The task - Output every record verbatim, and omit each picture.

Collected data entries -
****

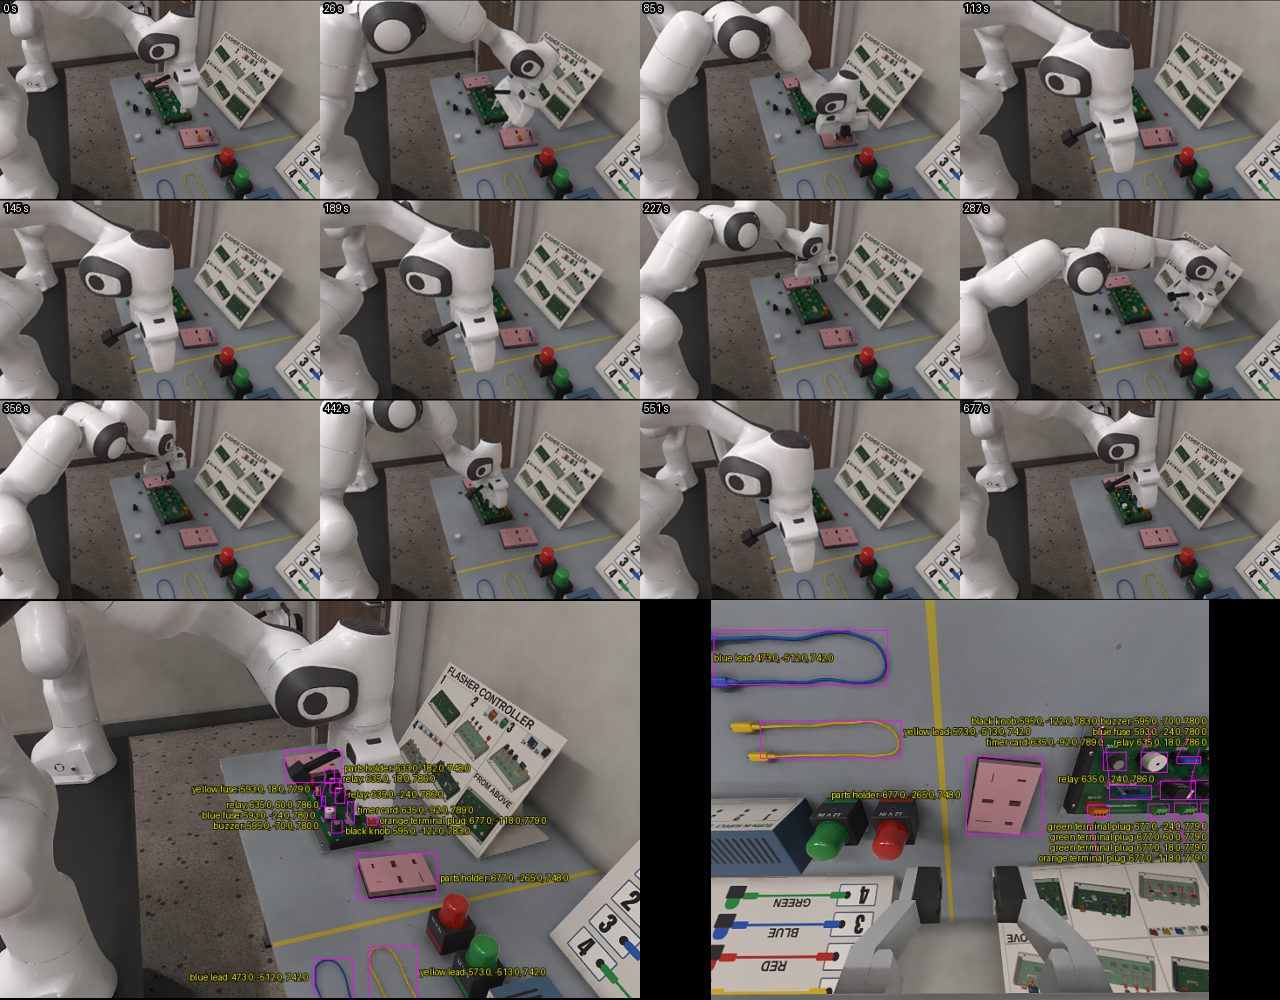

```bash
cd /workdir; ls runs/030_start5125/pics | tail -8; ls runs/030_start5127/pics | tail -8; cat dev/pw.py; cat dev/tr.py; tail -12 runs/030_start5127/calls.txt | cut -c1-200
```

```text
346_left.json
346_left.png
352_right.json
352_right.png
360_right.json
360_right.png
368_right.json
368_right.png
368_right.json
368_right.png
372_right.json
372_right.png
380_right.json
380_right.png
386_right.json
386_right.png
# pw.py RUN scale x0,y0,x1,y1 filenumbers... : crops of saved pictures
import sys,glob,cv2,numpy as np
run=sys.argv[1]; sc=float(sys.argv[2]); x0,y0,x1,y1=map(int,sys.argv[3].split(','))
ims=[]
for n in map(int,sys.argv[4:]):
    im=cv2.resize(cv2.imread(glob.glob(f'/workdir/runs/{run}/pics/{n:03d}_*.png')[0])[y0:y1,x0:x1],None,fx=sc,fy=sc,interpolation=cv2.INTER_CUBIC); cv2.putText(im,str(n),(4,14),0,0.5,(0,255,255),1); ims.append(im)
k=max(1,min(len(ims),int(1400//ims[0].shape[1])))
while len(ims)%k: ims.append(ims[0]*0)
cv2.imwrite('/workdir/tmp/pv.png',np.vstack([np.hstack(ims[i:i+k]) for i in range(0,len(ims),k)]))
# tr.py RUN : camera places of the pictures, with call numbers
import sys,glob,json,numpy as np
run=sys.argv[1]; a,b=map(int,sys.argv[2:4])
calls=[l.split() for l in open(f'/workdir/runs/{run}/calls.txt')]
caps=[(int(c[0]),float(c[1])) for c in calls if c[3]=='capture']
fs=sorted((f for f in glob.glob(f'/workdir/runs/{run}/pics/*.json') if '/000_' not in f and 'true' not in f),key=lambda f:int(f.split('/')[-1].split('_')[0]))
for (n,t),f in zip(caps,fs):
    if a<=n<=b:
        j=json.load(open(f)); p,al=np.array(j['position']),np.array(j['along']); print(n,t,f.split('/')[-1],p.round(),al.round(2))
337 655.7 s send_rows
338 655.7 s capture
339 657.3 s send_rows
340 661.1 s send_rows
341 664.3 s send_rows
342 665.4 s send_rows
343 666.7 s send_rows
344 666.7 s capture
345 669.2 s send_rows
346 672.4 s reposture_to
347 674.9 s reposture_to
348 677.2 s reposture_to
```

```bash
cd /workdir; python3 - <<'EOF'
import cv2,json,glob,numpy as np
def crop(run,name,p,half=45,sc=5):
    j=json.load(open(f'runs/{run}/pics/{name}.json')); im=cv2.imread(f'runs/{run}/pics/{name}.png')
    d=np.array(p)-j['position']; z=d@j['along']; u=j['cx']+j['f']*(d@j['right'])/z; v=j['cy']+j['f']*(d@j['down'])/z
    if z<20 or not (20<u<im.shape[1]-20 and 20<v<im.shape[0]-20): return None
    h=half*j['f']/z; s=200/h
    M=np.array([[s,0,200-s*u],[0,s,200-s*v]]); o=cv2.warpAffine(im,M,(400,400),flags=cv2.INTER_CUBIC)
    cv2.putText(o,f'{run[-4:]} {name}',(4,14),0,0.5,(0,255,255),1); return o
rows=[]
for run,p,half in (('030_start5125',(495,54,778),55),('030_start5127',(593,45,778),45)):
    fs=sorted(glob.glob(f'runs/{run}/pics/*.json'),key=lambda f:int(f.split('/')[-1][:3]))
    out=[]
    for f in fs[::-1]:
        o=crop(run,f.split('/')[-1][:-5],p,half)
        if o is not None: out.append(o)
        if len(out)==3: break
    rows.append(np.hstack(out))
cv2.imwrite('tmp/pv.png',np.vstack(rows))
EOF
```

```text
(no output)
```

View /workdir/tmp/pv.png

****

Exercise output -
```bash
cd /workdir; ls runs/030_start5125/pics | tail -8; ls runs/030_start5127/pics | tail -8; cat dev/pw.py; cat dev/tr.py; tail -12 runs/030_start5127/calls.txt | cut -c1-200
```

```text
346_left.json
346_left.png
352_right.json
352_right.png
360_right.json
360_right.png
368_right.json
368_right.png
368_right.json
368_right.png
372_right.json
372_right.png
380_right.json
380_right.png
386_right.json
386_right.png
# pw.py RUN scale x0,y0,x1,y1 filenumbers... : crops of saved pictures
import sys,glob,cv2,numpy as np
run=sys.argv[1]; sc=float(sys.argv[2]); x0,y0,x1,y1=map(int,sys.argv[3].split(','))
ims=[]
for n in map(int,sys.argv[4:]):
    im=cv2.resize(cv2.imread(glob.glob(f'/workdir/runs/{run}/pics/{n:03d}_*.png')[0])[y0:y1,x0:x1],None,fx=sc,fy=sc,interpolation=cv2.INTER_CUBIC); cv2.putText(im,str(n),(4,14),0,0.5,(0,255,255),1); ims.append(im)
k=max(1,min(len(ims),int(1400//ims[0].shape[1])))
while len(ims)%k: ims.append(ims[0]*0)
cv2.imwrite('/workdir/tmp/pv.png',np.vstack([np.hstack(ims[i:i+k]) for i in range(0,len(ims),k)]))
# tr.py RUN : camera places of the pictures, with call numbers
import sys,glob,json,numpy as np
run=sys.argv[1]; a,b=map(int,sys.argv[2:4])
calls=[l.split() for l in open(f'/workdir/runs/{run}/calls.txt')]
caps=[(int(c[0]),float(c[1])) for c in calls if c[3]=='capture']
fs=sorted((f for f in glob.glob(f'/workdir/runs/{run}/pics/*.json') if '/000_' not in f and 'true' not in f),key=lambda f:int(f.split('/')[-1].split('_')[0]))
for (n,t),f in zip(caps,fs):
    if a<=n<=b:
        j=json.load(open(f)); p,al=np.array(j['position']),np.array(j['along']); print(n,t,f.split('/')[-1],p.round(),al.round(2))
337 655.7 s send_rows
338 655.7 s capture
339 657.3 s send_rows
340 661.1 s send_rows
341 664.3 s send_rows
342 665.4 s send_rows
343 666.7 s send_rows
344 666.7 s capture
345 669.2 s send_rows
346 672.4 s reposture_to
347 674.9 s reposture_to
348 677.2 s reposture_to
```

```bash
cd /workdir; python3 - <<'EOF'
import cv2,json,glob,numpy as np
def crop(run,name,p,half=45,sc=5):
    j=json.load(open(f'runs/{run}/pics/{name}.json')); im=cv2.imread(f'runs/{run}/pics/{name}.png')
    d=np.array(p)-j['position']; z=d@j['along']; u=j['cx']+j['f']*(d@j['right'])/z; v=j['cy']+j['f']*(d@j['down'])/z
    if z<20 or not (20<u<im.shape[1]-20 and 20<v<im.shape[0]-20): return None
    h=half*j['f']/z; s=200/h
    M=np.array([[s,0,200-s*u],[0,s,200-s*v]]); o=cv2.warpAffine(im,M,(400,400),flags=cv2.INTER_CUBIC)
    cv2.putText(o,f'{run[-4:]} {name}',(4,14),0,0.5,(0,255,255),1); return o
rows=[]
for run,p,half in (('030_start5125',(495,54,778),55),('030_start5127',(593,45,778),45)):
    fs=sorted(glob.glob(f'runs/{run}/pics/*.json'),key=lambda f:int(f.split('/')[-1][:3]))
    out=[]
    for f in fs[::-1]:
        o=crop(run,f.split('/')[-1][:-5],p,half)
        if o is not None: out.append(o)
        if len(out)==3: break
    rows.append(np.hstack(out))
cv2.imwrite('tmp/pv.png',np.vstack(rows))
EOF
```

```text
(no output)
```

View /workdir/tmp/pv.png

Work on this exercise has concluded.